What is Semana Santa?

Semana Santa is a Spanish Holy Week, celebrated throughout the town of Seville with colourful processions moving through the streets. The festival brings together a collection of church brotherhoods, some of which date back to as early as the 13th Century.
The procession floats (known as pasos) are accompanied by marching bands and almost every procession contains an image of Christ and the Virgin Mary. Following the floats are members of the church who dress in ceremonial clothes, designed to show their repentance in the eyes of Christ. Semana Santa is celebrated in several towns across the country and the events in Seville are well known to be spectacular.

Why is it celebrated?

Semana Santa is much more than the colourful processions which fill the streets. It also signifies the beginning of spring, with locals flocking to churches, bars and restaurants to celebrate together.

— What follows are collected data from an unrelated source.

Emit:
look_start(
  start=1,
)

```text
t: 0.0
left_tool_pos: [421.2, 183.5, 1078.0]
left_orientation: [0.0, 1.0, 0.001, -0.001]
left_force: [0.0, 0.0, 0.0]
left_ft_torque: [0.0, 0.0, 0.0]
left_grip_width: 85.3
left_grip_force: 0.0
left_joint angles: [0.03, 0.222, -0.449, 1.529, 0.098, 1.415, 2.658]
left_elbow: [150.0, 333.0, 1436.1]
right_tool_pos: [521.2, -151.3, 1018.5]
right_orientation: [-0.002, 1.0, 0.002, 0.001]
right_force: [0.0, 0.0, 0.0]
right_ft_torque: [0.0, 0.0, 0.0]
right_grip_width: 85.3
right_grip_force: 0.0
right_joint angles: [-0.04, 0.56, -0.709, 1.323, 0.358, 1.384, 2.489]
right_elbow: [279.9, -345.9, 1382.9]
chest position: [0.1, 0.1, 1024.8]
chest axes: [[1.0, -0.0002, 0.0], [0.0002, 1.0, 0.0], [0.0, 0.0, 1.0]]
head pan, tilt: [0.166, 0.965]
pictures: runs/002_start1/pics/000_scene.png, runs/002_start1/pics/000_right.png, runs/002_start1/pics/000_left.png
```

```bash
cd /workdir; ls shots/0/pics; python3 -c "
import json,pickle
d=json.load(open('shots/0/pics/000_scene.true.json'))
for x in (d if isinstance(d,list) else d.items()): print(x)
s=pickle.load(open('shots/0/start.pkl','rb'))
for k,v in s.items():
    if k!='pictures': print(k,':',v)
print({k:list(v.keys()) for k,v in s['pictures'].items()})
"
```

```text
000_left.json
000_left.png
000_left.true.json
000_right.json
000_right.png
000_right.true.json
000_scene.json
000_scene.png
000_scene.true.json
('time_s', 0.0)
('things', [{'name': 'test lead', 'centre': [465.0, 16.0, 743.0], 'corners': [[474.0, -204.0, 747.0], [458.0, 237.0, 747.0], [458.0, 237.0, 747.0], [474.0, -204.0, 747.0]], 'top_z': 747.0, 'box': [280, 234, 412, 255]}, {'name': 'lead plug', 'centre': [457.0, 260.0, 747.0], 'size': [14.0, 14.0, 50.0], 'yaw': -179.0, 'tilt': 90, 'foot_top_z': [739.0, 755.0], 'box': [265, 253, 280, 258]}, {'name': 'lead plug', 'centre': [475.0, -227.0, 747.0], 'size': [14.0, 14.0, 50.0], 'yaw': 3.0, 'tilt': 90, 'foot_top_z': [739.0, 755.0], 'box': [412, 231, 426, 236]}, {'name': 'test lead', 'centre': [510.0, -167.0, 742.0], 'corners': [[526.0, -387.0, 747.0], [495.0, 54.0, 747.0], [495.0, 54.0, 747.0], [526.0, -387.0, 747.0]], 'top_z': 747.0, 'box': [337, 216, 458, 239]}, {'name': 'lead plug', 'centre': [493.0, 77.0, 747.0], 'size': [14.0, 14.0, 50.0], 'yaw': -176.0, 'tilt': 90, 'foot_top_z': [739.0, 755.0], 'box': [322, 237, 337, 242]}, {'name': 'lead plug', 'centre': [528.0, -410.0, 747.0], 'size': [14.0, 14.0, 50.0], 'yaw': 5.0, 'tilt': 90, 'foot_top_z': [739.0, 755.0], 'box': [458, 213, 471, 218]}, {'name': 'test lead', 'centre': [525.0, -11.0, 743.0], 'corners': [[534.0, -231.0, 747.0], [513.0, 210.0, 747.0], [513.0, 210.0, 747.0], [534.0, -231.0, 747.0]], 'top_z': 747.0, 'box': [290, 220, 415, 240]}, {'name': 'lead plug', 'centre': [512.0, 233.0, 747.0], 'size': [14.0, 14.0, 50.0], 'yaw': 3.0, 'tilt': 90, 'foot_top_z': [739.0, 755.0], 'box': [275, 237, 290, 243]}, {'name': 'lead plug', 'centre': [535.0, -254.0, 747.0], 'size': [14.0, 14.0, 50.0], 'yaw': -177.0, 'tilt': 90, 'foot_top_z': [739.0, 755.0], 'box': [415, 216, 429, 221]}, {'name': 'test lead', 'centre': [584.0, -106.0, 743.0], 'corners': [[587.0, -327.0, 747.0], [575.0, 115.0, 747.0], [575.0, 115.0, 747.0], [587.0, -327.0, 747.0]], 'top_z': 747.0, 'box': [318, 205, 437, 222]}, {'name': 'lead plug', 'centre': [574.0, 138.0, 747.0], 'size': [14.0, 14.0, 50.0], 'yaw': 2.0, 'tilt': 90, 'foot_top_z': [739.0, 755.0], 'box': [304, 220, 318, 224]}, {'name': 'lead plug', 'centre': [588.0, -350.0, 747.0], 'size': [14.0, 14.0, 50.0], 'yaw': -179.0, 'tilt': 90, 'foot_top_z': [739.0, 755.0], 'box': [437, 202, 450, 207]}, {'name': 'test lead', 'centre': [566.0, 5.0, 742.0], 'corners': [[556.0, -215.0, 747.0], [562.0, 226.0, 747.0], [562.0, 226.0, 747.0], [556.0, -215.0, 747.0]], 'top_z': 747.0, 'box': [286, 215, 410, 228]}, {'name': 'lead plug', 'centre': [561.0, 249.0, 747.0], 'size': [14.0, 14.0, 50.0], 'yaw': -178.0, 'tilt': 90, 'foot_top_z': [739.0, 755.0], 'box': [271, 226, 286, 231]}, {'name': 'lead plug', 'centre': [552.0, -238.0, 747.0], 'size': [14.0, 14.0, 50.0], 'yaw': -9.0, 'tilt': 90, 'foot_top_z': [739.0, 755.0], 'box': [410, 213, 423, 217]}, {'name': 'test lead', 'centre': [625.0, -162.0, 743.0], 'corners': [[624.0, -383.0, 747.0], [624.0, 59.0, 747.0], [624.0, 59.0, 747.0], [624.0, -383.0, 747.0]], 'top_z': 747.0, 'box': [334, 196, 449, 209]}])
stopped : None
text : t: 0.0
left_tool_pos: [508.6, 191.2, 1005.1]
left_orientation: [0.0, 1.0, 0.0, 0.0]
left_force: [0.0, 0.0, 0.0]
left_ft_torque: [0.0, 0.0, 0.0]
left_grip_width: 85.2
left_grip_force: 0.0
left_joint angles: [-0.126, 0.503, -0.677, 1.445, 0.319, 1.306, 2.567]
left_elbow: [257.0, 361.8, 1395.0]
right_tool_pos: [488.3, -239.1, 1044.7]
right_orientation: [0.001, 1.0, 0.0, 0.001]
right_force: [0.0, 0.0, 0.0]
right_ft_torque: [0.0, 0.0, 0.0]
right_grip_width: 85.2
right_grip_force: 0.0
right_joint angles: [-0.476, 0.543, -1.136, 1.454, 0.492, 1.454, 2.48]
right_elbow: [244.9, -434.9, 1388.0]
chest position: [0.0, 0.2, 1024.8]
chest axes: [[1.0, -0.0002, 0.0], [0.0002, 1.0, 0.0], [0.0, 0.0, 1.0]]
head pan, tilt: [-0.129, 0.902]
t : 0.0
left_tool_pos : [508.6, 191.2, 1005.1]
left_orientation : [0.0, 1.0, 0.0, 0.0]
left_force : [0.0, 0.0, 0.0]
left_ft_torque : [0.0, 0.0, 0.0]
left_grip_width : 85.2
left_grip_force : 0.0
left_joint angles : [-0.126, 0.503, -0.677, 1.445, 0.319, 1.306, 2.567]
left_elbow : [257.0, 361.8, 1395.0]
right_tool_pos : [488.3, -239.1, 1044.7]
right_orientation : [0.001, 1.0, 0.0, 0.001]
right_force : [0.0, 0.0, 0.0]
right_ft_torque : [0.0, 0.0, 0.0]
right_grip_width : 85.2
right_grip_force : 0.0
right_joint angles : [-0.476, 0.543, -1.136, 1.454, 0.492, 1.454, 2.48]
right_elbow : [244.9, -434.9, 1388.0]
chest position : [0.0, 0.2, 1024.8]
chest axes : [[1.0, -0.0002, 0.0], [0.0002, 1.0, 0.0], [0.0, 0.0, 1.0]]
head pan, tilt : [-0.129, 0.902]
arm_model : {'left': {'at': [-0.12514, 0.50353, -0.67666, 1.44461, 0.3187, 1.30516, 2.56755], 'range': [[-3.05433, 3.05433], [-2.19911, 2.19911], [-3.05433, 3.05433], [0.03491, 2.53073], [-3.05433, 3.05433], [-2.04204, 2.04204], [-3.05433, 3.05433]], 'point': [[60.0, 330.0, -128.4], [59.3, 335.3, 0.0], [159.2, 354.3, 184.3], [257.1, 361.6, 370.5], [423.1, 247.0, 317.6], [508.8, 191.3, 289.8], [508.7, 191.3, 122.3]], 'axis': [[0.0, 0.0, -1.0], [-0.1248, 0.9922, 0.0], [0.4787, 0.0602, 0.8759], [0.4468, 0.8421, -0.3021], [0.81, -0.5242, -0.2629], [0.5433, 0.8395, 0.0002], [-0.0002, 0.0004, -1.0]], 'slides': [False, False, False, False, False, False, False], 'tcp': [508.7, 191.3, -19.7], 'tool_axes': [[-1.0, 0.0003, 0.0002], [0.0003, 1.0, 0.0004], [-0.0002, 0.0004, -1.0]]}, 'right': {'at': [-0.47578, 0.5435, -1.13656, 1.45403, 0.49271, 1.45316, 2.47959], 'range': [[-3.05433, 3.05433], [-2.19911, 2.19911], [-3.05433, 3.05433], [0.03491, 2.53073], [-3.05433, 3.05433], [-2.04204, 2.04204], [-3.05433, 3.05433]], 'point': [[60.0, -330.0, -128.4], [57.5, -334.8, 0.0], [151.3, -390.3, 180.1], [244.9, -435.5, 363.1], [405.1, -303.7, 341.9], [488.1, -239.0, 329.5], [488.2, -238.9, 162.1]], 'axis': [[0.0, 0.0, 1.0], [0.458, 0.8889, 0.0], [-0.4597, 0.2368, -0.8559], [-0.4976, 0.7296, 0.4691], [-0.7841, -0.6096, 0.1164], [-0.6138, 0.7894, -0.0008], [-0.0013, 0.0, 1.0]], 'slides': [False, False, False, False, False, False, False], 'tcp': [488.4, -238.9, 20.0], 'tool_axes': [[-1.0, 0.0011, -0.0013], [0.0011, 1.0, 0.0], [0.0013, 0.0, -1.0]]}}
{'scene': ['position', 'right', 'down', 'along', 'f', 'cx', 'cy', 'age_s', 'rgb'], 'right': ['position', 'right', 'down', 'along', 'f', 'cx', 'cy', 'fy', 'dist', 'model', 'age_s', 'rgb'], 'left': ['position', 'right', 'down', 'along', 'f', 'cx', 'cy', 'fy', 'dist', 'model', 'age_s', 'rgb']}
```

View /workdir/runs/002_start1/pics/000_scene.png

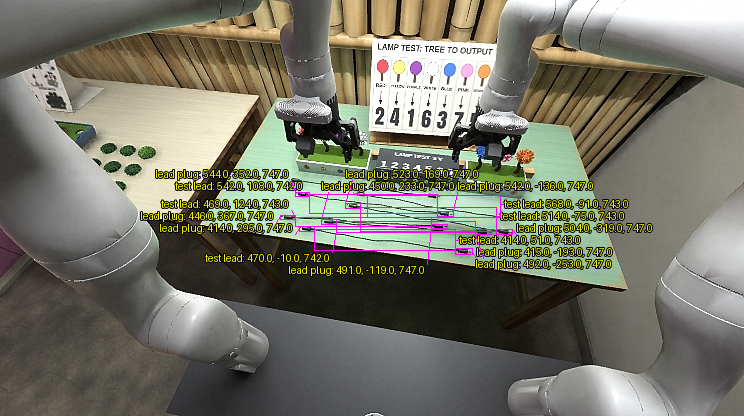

It’s an event which affects the entire town of Seville, with crowds clamouring for the best spots to catch sight of a procession or float.
Each day of the festival is different, with processions occurring at various times of the day and night. La Madruga is a series of processions beginning on Thursday night and lasting until Friday morning. Some people begin celebrating late at night and follow the action until the early morning of the next day. Above all, Semana Santa is a collection of amazing sights, sounds and smells which captivate the town at any time of the day or night.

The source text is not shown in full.